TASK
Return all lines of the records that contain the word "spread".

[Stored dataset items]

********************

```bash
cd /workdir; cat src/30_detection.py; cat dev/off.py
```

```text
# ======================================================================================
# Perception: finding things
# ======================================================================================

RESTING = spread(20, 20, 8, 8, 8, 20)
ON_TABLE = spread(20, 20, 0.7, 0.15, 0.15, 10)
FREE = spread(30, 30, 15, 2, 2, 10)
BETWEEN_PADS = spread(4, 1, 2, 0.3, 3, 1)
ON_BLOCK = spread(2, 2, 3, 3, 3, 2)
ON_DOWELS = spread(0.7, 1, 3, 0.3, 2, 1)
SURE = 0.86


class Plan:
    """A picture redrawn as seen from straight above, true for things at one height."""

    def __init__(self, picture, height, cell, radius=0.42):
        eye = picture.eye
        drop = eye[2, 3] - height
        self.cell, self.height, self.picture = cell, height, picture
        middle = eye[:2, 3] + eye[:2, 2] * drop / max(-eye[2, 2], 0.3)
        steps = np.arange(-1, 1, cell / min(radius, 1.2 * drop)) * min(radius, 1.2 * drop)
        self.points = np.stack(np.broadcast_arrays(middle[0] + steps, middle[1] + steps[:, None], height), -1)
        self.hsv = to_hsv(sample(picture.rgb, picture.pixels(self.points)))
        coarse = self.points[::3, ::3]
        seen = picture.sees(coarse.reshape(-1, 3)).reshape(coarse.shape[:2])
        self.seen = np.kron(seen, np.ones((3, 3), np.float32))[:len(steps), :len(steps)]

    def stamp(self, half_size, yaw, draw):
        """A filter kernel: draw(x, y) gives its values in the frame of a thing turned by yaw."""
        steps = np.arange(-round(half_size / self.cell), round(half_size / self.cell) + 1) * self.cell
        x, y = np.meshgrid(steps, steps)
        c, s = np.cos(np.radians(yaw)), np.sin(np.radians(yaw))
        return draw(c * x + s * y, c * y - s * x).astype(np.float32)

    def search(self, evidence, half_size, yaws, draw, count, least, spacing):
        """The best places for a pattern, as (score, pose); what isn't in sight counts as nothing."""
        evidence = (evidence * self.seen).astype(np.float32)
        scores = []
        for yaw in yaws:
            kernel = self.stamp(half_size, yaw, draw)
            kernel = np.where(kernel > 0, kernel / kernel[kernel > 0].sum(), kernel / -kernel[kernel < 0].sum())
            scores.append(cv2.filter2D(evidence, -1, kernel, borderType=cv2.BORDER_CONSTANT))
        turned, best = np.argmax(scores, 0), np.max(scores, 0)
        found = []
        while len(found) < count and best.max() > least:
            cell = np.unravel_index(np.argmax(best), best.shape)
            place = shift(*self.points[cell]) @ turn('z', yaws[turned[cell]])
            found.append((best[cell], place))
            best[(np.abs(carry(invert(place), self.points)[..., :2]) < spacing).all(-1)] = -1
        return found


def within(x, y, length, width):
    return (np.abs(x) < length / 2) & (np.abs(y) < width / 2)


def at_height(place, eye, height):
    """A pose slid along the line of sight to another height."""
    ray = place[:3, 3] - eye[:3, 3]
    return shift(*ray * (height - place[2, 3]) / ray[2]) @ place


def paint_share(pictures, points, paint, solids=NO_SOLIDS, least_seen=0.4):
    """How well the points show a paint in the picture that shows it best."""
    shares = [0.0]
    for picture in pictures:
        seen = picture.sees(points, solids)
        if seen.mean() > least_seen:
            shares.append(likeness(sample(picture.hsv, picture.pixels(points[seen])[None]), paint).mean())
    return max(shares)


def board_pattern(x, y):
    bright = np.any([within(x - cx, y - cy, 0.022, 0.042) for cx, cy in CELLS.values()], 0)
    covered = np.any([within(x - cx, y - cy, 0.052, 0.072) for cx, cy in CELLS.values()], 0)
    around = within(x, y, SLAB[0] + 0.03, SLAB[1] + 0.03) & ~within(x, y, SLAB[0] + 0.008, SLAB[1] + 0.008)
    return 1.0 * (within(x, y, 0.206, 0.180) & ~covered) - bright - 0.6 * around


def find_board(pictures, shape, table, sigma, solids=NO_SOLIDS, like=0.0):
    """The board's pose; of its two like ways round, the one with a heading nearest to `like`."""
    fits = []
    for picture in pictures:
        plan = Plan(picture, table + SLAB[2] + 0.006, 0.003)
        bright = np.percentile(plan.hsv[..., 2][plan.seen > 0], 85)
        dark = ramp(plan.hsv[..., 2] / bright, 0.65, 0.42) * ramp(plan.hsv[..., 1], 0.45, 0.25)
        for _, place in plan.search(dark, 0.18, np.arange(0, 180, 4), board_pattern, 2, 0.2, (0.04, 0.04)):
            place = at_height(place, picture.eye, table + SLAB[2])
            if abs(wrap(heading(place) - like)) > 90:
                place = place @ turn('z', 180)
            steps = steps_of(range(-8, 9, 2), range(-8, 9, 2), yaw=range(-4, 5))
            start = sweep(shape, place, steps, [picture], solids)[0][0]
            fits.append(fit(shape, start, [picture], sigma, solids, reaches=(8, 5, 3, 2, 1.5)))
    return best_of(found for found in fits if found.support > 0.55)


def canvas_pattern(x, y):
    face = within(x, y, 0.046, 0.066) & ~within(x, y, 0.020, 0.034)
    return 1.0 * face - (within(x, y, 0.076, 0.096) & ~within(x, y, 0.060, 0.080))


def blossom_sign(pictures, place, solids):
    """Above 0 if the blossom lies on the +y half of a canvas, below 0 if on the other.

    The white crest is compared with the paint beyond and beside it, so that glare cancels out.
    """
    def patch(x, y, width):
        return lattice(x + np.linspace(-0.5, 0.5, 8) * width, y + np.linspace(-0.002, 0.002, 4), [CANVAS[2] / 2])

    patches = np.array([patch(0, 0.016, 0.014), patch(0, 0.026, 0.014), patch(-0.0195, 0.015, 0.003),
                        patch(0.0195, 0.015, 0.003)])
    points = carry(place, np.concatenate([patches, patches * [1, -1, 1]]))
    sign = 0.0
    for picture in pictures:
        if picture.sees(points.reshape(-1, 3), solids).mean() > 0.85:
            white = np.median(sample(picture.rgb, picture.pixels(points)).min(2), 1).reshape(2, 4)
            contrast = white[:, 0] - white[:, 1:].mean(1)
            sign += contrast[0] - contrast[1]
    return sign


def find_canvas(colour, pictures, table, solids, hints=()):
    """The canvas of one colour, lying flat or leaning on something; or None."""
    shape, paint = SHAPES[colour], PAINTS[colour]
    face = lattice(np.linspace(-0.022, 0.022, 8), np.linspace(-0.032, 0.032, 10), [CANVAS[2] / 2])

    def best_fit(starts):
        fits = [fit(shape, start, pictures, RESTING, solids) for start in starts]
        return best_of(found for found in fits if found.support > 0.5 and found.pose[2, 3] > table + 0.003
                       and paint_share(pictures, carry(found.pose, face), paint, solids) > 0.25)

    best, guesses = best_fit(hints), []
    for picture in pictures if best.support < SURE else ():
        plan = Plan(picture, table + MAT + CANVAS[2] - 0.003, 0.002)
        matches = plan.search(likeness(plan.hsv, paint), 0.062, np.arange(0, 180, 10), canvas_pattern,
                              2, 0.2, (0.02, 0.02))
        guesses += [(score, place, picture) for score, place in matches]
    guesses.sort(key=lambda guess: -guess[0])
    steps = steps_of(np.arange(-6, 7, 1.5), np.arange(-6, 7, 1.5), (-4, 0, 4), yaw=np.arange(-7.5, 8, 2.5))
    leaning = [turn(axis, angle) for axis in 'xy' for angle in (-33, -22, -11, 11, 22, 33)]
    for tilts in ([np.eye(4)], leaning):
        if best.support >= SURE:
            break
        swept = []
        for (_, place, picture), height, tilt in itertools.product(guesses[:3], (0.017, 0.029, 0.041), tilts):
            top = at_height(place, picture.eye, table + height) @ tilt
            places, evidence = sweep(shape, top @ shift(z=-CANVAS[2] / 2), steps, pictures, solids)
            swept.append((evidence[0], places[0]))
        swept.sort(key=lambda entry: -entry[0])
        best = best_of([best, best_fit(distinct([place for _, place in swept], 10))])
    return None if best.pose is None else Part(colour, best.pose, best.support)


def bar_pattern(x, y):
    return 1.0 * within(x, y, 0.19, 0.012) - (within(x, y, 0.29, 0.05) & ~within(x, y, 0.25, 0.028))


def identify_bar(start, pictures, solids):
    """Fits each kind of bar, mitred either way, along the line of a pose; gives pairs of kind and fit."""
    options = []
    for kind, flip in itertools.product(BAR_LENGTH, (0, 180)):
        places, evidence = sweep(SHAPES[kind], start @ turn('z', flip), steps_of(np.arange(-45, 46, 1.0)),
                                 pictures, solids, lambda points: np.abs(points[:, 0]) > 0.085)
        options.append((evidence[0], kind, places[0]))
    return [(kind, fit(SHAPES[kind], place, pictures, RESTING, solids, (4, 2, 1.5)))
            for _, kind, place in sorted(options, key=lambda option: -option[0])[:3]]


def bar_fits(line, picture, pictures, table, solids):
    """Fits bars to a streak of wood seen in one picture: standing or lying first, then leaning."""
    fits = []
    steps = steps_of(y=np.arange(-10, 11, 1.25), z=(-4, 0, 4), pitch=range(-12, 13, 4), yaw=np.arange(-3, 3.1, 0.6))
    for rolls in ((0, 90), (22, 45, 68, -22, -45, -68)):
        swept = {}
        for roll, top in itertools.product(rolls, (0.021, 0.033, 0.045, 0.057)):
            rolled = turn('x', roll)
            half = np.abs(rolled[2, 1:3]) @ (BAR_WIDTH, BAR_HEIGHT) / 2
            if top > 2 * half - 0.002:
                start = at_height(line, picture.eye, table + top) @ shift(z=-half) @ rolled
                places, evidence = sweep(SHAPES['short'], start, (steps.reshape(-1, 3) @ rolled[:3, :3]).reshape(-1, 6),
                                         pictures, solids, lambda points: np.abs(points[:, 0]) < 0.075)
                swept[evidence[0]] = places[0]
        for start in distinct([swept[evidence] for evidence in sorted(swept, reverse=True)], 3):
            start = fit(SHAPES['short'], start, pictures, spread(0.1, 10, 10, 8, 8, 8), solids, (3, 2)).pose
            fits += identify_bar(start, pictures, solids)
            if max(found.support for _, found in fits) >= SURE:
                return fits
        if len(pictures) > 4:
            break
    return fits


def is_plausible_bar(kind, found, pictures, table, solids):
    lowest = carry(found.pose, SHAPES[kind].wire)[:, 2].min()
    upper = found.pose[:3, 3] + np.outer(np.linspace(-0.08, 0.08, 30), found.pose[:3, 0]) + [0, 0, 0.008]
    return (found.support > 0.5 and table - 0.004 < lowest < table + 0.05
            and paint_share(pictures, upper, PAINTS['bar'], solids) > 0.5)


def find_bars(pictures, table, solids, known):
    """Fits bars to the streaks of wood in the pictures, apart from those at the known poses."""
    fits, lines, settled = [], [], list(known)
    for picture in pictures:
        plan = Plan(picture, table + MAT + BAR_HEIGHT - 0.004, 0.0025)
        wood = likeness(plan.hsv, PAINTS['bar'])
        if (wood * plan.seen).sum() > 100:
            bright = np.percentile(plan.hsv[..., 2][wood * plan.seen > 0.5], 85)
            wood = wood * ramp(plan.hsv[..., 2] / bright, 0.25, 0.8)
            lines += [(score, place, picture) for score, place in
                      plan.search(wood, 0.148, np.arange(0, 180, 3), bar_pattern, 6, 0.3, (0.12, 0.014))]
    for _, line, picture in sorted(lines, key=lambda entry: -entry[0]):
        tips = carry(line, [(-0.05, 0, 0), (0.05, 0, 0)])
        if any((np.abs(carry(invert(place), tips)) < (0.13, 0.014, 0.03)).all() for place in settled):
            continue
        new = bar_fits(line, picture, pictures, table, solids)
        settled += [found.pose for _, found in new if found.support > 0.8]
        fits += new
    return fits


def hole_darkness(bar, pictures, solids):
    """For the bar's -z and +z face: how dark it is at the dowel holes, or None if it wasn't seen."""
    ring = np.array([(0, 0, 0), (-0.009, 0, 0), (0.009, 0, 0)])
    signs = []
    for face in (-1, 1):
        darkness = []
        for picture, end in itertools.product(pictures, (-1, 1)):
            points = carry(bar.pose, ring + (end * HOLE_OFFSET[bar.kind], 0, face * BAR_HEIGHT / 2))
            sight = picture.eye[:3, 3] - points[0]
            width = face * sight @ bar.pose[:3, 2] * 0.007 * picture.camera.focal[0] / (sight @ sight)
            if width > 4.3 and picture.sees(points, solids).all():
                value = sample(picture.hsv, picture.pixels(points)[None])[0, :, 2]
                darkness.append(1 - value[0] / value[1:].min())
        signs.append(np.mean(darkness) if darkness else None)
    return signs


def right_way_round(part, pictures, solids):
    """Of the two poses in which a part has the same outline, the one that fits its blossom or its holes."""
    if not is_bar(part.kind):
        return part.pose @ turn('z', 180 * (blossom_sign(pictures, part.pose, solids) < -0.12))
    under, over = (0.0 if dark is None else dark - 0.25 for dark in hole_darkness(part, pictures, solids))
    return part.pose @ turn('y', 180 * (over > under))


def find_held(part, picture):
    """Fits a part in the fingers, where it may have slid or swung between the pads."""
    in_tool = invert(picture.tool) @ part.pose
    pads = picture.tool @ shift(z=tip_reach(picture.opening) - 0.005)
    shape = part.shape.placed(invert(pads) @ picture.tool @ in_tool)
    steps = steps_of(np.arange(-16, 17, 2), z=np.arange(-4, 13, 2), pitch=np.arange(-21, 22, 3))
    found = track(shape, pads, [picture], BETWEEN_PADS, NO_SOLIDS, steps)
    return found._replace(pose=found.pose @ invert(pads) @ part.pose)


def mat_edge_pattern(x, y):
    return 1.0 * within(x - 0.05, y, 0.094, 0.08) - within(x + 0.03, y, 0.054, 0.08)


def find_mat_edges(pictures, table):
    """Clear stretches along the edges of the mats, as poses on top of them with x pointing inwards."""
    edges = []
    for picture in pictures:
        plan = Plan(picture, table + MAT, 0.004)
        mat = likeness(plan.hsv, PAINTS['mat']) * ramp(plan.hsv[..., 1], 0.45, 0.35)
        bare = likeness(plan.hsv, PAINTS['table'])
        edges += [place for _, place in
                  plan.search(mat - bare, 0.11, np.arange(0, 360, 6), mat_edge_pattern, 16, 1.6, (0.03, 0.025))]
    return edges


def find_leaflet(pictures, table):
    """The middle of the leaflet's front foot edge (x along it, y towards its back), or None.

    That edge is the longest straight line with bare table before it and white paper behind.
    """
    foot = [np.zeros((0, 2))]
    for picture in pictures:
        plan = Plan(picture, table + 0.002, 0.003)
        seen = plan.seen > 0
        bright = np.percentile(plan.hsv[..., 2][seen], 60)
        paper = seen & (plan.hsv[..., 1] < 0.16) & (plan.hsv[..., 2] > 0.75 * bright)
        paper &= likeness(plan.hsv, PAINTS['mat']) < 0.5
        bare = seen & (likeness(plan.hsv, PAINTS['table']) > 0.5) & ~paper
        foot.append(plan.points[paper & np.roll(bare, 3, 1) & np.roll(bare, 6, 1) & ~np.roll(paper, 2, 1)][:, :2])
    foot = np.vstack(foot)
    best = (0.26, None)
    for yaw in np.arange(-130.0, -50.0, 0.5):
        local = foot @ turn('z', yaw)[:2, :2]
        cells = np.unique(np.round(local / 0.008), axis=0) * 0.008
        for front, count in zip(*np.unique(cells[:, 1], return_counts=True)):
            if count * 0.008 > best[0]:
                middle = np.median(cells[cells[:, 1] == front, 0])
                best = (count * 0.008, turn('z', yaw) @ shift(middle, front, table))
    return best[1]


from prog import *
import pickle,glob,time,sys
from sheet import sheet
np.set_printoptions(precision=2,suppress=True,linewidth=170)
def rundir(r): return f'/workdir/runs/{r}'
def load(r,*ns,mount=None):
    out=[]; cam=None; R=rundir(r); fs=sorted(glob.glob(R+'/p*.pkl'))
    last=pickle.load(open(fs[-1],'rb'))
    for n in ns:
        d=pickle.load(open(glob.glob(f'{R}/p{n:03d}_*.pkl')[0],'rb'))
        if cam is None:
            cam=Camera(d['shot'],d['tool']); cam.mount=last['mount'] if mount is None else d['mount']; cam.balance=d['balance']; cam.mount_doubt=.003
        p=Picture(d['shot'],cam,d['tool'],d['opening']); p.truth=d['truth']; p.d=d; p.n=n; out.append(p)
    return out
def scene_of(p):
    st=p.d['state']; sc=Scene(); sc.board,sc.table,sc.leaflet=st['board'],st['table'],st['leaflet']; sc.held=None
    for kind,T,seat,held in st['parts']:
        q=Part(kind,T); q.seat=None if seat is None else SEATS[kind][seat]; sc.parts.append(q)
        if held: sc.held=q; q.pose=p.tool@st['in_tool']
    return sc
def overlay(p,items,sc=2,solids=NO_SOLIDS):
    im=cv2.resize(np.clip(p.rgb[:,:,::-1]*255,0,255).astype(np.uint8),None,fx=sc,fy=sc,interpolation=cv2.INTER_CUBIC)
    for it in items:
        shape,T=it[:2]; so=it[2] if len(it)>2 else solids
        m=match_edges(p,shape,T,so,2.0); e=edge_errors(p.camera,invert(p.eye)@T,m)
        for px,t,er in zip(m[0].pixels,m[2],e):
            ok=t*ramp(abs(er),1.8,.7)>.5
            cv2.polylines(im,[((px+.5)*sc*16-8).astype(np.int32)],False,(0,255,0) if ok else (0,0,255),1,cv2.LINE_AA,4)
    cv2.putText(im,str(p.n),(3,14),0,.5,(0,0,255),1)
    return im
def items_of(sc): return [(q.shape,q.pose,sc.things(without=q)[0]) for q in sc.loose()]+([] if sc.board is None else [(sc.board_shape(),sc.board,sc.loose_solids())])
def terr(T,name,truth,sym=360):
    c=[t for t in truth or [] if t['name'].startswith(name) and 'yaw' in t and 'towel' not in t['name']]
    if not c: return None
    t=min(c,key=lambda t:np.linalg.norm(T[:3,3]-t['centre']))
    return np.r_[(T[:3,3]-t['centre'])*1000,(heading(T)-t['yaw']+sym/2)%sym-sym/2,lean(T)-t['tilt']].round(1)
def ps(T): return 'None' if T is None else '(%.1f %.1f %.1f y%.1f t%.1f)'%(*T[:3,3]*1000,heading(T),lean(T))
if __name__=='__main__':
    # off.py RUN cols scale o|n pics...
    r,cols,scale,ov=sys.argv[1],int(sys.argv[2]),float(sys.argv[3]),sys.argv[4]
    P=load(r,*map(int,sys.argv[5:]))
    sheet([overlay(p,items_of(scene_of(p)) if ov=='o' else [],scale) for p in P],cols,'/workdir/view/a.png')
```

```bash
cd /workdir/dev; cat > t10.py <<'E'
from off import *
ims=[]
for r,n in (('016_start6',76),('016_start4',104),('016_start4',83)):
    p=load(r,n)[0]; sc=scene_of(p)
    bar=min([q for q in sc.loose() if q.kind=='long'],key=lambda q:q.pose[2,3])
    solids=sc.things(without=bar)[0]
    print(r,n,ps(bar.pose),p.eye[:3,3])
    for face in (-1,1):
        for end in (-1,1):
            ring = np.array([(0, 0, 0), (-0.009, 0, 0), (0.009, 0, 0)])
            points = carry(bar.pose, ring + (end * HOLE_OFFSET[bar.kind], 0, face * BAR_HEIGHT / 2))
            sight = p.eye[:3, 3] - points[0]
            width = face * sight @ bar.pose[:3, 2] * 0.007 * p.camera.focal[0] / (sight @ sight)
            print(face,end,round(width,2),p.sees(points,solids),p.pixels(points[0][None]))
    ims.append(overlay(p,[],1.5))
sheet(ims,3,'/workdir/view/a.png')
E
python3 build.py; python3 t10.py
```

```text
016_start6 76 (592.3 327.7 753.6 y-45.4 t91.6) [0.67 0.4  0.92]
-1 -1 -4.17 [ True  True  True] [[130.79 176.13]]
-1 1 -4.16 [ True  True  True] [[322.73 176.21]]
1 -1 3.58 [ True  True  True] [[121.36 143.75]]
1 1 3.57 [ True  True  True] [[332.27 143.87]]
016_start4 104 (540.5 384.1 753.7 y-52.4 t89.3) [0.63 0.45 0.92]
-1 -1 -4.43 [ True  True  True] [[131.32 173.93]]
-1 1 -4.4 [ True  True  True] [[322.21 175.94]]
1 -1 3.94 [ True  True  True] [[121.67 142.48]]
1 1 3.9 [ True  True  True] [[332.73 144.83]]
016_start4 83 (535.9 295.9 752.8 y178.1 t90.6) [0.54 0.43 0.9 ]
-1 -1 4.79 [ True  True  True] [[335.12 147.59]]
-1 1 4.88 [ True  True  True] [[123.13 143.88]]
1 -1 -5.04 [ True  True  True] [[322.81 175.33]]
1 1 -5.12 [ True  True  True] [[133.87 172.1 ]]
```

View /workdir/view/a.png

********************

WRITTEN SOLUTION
RESTING = spread(20, 20, 8, 8, 8, 20)
ON_TABLE = spread(20, 20, 0.7, 0.15, 0.15, 10)
FREE = spread(30, 30, 15, 2, 2, 10)
BETWEEN_PADS = spread(4, 1, 2, 0.3, 3, 1)
ON_BLOCK = spread(2, 2, 3, 3, 3, 2)
ON_DOWELS = spread(0.7, 1, 3, 0.3, 2, 1)
            start = fit(SHAPES['short'], start, pictures, spread(0.1, 10, 10, 8, 8, 8), solids, (3, 2)).pose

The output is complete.